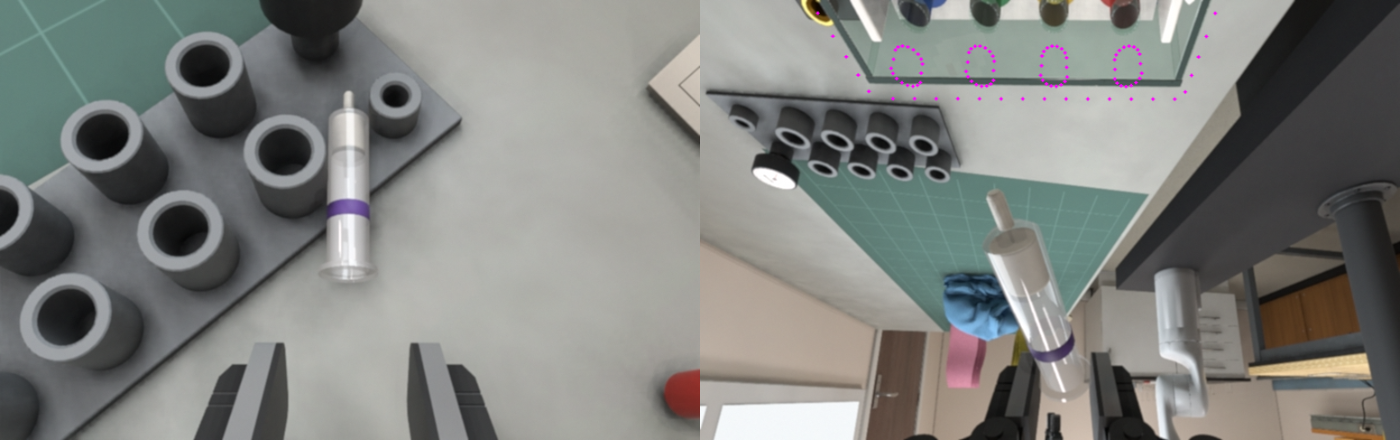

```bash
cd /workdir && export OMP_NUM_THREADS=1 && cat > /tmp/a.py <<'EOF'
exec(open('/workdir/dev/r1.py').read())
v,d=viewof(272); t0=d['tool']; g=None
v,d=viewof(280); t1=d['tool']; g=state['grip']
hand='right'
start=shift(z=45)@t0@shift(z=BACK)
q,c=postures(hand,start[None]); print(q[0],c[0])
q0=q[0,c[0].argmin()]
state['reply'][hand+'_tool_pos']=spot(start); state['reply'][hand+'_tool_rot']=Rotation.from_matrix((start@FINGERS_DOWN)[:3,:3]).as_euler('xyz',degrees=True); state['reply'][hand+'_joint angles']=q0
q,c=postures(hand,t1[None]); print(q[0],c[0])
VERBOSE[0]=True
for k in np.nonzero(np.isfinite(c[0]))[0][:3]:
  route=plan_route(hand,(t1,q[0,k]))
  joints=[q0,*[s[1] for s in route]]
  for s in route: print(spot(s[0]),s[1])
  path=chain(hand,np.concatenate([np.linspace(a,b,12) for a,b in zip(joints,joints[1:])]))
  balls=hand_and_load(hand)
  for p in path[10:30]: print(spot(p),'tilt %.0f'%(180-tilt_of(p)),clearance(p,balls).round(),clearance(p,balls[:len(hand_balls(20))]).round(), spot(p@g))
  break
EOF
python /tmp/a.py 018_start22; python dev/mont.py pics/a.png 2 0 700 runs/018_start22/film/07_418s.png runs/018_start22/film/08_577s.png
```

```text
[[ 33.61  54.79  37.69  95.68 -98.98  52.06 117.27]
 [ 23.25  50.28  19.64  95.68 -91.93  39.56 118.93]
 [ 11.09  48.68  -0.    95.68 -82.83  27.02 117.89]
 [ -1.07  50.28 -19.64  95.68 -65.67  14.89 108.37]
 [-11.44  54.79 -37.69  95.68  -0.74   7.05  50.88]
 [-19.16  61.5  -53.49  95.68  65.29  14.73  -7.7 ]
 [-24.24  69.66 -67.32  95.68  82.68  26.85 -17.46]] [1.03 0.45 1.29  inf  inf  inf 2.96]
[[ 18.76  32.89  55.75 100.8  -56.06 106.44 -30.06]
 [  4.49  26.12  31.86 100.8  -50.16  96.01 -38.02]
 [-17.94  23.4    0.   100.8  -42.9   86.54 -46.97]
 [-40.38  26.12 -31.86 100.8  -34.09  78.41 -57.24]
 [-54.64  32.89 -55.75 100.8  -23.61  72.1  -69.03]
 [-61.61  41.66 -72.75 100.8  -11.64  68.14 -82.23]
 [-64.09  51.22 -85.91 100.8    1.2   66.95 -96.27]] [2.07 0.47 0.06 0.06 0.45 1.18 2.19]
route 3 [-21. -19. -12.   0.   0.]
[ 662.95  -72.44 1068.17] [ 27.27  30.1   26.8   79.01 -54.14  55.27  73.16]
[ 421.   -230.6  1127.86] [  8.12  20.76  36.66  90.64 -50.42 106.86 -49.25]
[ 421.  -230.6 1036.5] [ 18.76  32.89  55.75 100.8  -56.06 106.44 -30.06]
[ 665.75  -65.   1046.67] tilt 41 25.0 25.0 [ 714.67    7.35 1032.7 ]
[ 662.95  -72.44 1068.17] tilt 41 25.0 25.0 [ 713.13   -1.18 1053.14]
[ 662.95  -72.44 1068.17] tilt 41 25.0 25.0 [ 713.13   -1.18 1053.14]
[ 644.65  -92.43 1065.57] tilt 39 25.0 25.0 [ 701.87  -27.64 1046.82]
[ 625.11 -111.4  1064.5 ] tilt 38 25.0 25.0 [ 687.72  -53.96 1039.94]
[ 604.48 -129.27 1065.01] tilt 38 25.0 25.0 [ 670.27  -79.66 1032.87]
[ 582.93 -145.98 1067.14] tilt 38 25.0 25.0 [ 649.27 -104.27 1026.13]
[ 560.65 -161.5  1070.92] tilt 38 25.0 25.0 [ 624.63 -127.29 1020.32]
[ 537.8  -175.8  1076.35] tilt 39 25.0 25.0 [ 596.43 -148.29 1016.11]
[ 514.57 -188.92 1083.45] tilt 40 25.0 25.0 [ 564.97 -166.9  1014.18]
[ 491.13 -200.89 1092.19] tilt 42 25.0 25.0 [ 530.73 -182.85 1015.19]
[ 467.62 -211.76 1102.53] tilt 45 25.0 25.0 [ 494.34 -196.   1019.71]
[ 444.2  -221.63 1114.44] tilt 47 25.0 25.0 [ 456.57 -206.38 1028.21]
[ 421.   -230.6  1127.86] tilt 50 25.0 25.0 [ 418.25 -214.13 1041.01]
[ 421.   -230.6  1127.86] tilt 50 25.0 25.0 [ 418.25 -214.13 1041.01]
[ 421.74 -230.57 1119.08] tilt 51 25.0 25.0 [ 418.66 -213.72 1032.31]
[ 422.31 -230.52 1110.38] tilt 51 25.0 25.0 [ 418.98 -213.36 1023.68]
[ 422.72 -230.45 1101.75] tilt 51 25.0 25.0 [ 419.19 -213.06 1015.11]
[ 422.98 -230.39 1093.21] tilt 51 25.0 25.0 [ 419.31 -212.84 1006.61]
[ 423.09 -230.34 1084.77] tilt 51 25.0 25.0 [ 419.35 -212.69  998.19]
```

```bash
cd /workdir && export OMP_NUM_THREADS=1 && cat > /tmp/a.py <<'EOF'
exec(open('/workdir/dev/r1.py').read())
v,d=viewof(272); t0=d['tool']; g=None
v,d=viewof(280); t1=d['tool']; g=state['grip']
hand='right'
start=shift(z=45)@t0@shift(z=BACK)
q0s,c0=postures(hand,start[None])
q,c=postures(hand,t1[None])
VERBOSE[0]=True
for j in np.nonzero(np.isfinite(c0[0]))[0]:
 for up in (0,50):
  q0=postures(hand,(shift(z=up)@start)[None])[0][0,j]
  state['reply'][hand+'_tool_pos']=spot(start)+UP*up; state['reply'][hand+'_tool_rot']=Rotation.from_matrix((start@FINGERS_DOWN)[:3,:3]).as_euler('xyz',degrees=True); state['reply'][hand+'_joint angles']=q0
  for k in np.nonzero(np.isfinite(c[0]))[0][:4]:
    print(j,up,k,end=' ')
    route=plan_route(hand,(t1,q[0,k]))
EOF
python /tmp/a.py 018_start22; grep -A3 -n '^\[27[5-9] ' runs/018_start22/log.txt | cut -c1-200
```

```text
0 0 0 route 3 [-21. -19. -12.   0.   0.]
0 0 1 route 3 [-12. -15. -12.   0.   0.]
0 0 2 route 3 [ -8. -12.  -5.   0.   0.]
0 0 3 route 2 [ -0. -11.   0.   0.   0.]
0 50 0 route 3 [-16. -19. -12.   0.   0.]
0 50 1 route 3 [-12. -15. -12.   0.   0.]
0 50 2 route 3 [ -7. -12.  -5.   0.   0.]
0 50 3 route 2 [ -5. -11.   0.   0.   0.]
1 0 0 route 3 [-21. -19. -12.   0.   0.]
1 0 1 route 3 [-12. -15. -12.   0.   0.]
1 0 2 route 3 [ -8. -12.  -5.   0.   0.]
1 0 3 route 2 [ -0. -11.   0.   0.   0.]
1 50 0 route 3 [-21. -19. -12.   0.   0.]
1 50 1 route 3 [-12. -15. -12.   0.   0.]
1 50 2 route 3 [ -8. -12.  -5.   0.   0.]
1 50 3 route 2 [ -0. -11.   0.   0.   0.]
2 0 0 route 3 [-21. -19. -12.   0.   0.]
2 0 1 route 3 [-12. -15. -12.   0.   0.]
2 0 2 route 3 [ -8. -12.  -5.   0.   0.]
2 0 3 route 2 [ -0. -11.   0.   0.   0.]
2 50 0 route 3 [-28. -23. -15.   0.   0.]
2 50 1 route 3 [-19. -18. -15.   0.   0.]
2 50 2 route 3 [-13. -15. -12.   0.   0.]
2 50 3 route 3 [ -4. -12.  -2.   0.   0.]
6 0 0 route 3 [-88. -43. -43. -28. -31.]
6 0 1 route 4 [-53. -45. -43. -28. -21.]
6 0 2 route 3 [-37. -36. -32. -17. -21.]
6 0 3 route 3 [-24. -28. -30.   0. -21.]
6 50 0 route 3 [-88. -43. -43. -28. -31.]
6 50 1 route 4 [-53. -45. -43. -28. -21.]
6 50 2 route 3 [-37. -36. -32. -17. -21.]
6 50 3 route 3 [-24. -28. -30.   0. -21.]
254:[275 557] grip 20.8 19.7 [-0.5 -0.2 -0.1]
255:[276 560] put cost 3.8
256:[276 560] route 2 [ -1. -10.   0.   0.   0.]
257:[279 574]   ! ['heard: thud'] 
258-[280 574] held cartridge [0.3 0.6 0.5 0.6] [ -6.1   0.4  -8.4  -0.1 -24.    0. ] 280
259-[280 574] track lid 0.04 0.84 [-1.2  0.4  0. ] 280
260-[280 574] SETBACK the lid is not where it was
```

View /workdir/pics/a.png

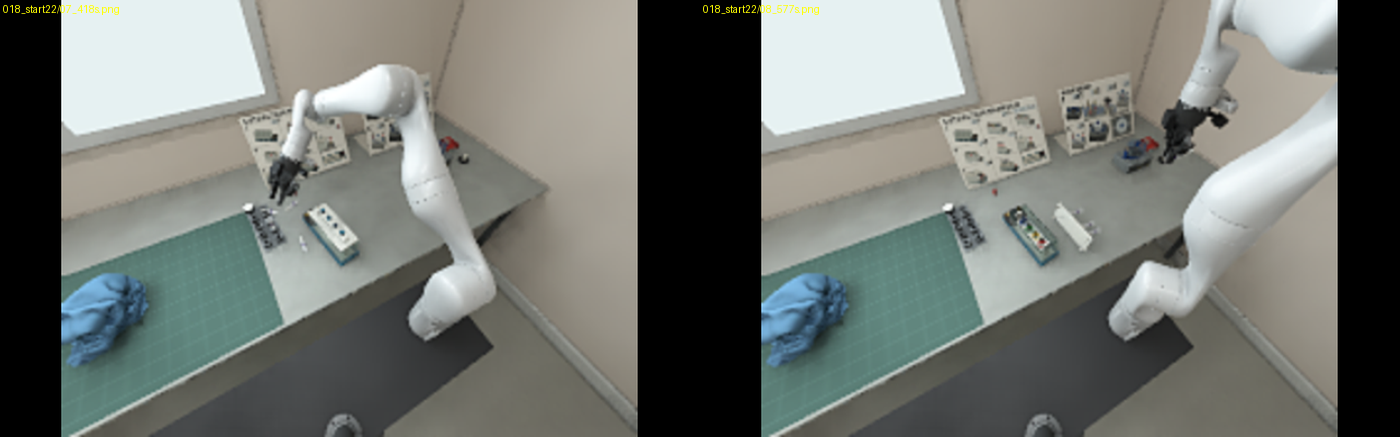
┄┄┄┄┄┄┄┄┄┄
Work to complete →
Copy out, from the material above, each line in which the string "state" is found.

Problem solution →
v,d=viewof(280); t1=d['tool']; g=state['grip']
state['reply'][hand+'_tool_pos']=spot(start); state['reply'][hand+'_tool_rot']=Rotation.from_matrix((start@FINGERS_DOWN)[:3,:3]).as_euler('xyz',degrees=True); state['reply'][hand+'_joint angles']=q0
v,d=viewof(280); t1=d['tool']; g=state['grip']
  state['reply'][hand+'_tool_pos']=spot(start)+UP*up; state['reply'][hand+'_tool_rot']=Rotation.from_matrix((start@FINGERS_DOWN)[:3,:3]).as_euler('xyz',degrees=True); state['reply'][hand+'_joint angles']=q0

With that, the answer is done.